Il congolese Chéri Cherin è uno dei principali promotori del Movimento dell’Arte Popolare di Kinshasa, che mira a creare un ponte fra arte e società realizzando murales e manifesti urbani e sulla stessa linea i temi legati a un universo violento dispiegati sulle tele e le lenzuola cucite a mano del connazionale Gastineau Massamba, mentre Lovemore Kambudtzi divenuto famoso in Zimbabwe come “Occhio del popolo” per il suo impegno si distingue anche per sua tecnica debitrice del pointilisme post-impressionista che crea inediti effetti luminosi e cromatici ai suoi dipinti di solido impegno politico.

L’eclettico artista senegalese Soly Cissè si esprime con pittura, scultura, fotografia e installazione ed era nel ristretto novero degli artisti selezionati per la mostra “African Remix” curata nel 2004 da Simon Njami.

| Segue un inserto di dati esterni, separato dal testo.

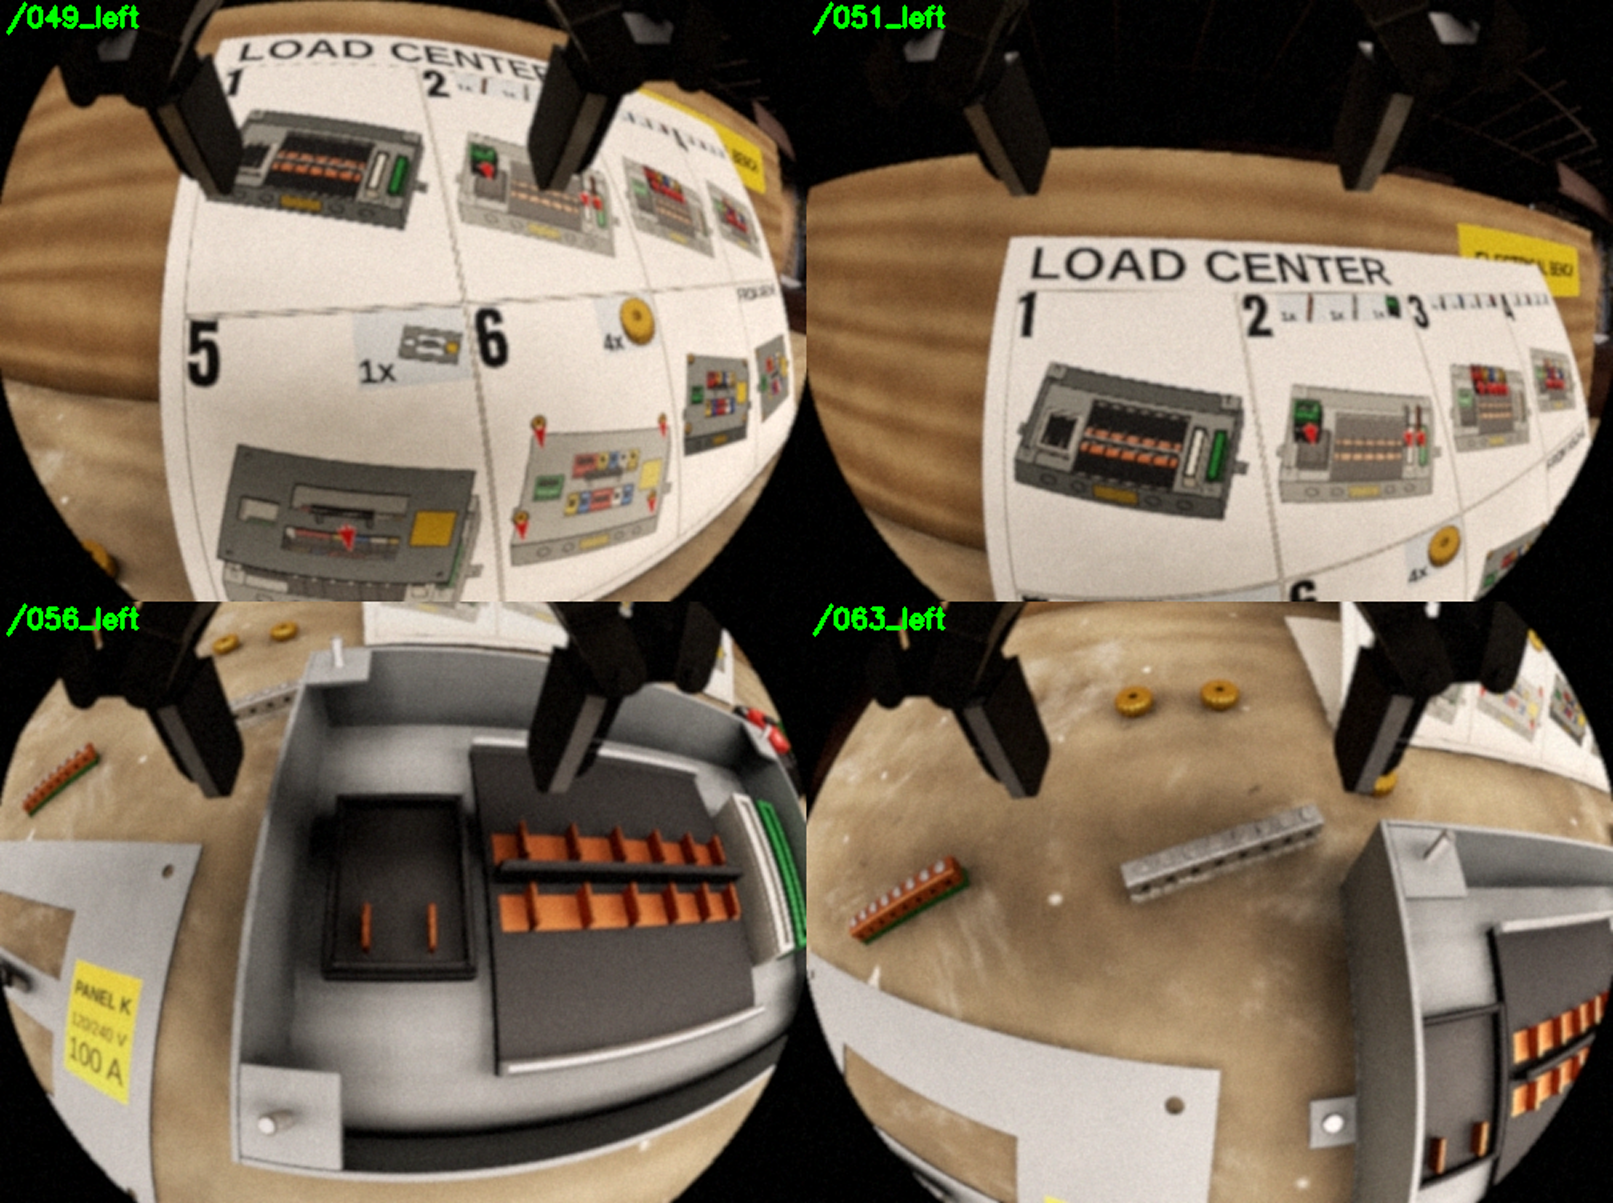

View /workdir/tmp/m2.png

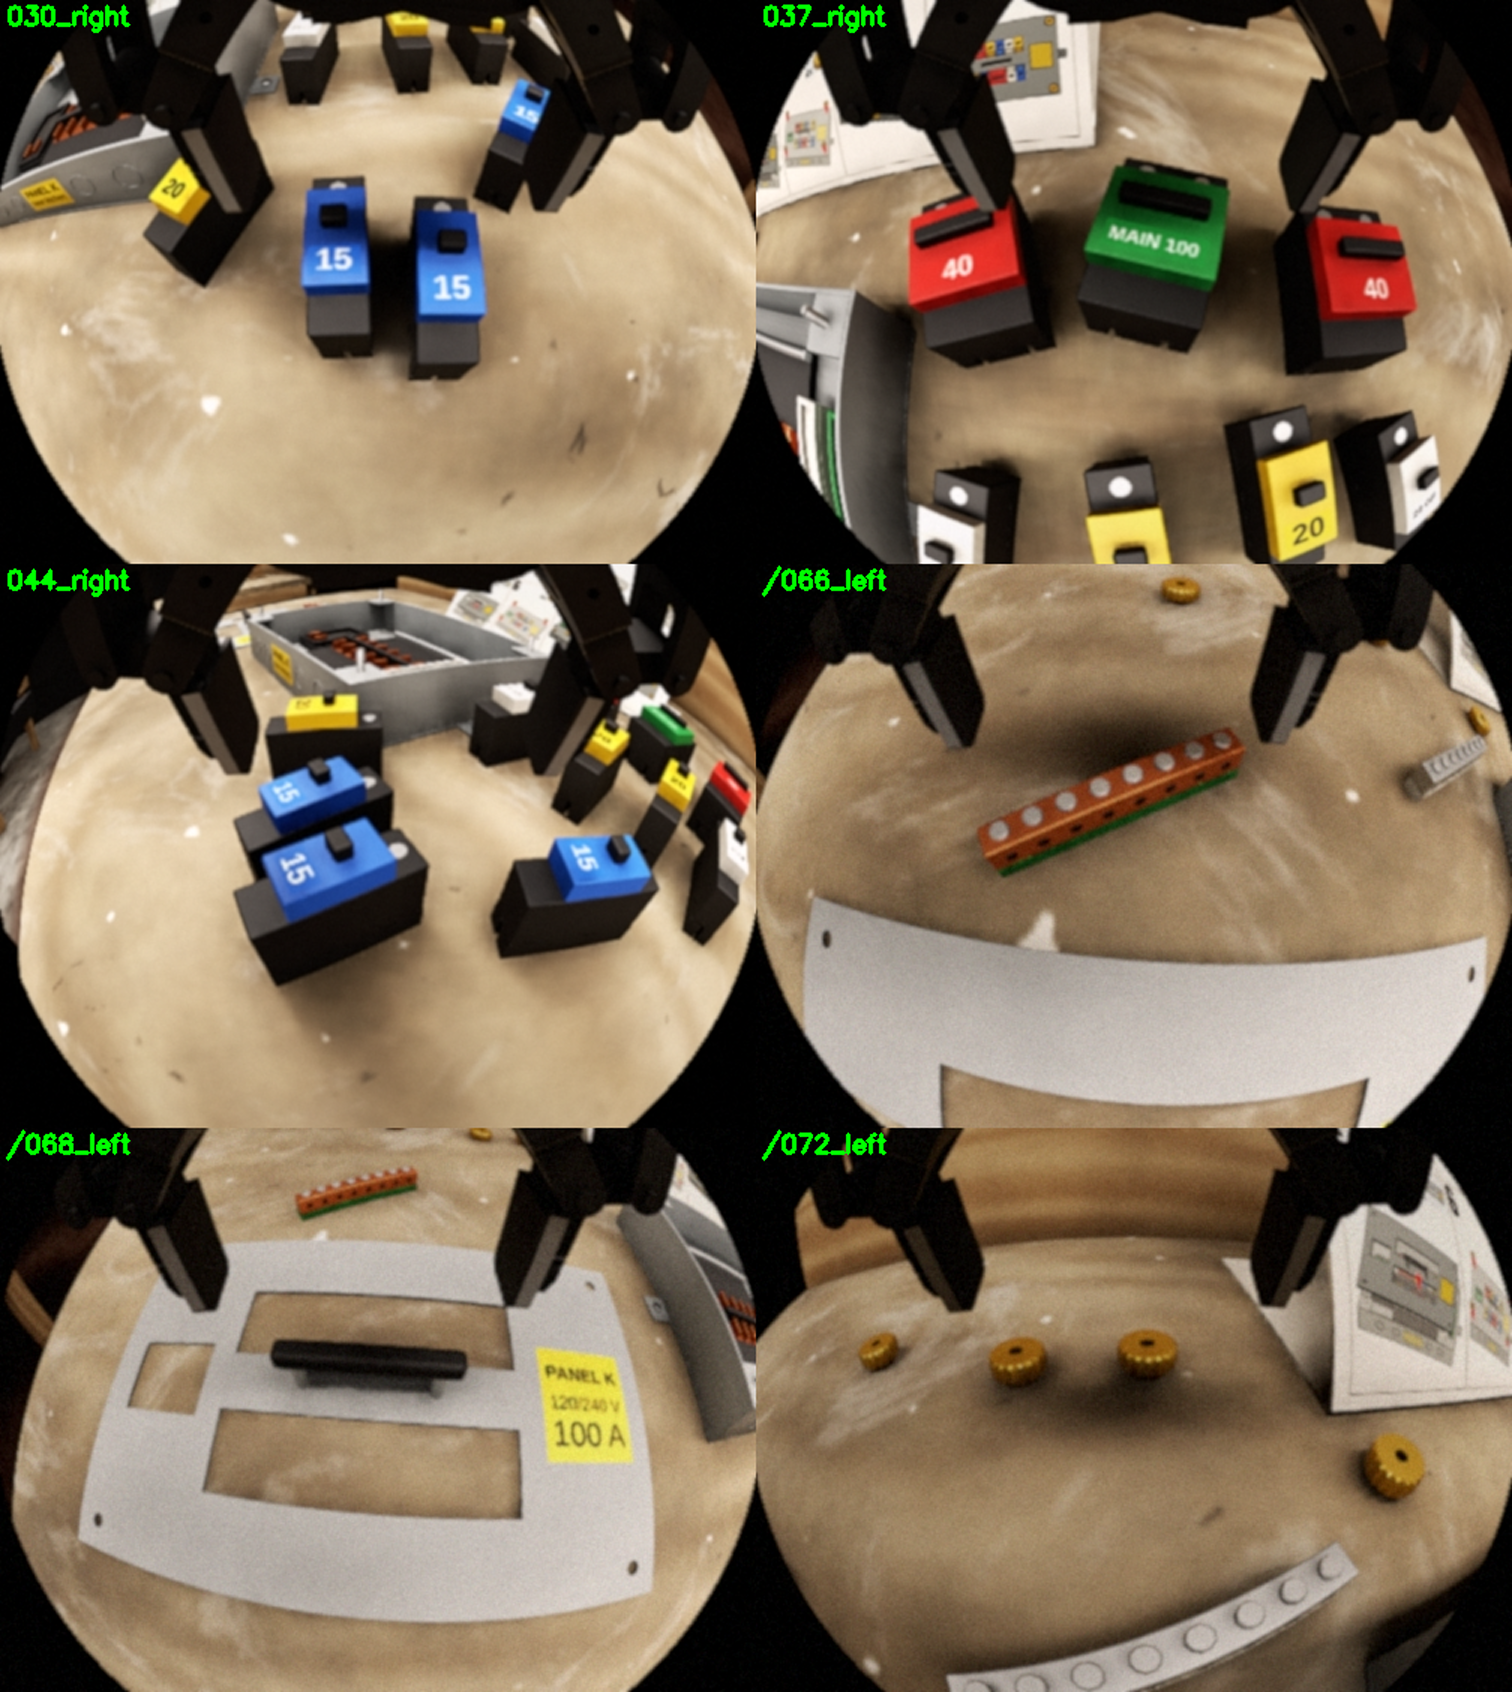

L’impegnò socio-politico dell’artista della Guinea-Bissau con studio parigino Nu Barreto si declina agilmente fra collage con Found objects che sapiente pittura, mentre la sudafricana Esther Mahalangu, nonostante la conquistata fama internazionale, lo status di artista rappresentante la storia dell’arte del suo paese e la presenza in collezioni di grandissimo rilievo, ha sempre continuato a lavorare nel suo villaggio natale.

Questo articolato complesso di fenomeni, in particolare la connessa innata memoria millenaria legata all’esperienza umana universale, abbinata alla libertà dai preconcetti e categorie che affliggono il panorama artistico nostrano, fungono da propellente per quel fantasma che serpeggia nella creatività occidentale, dalla moda, all’arte, dal cinema all’editoria alla musica, innervandole di nuova linfa e identità; un fantasma che si chiama arte contemporanea africana.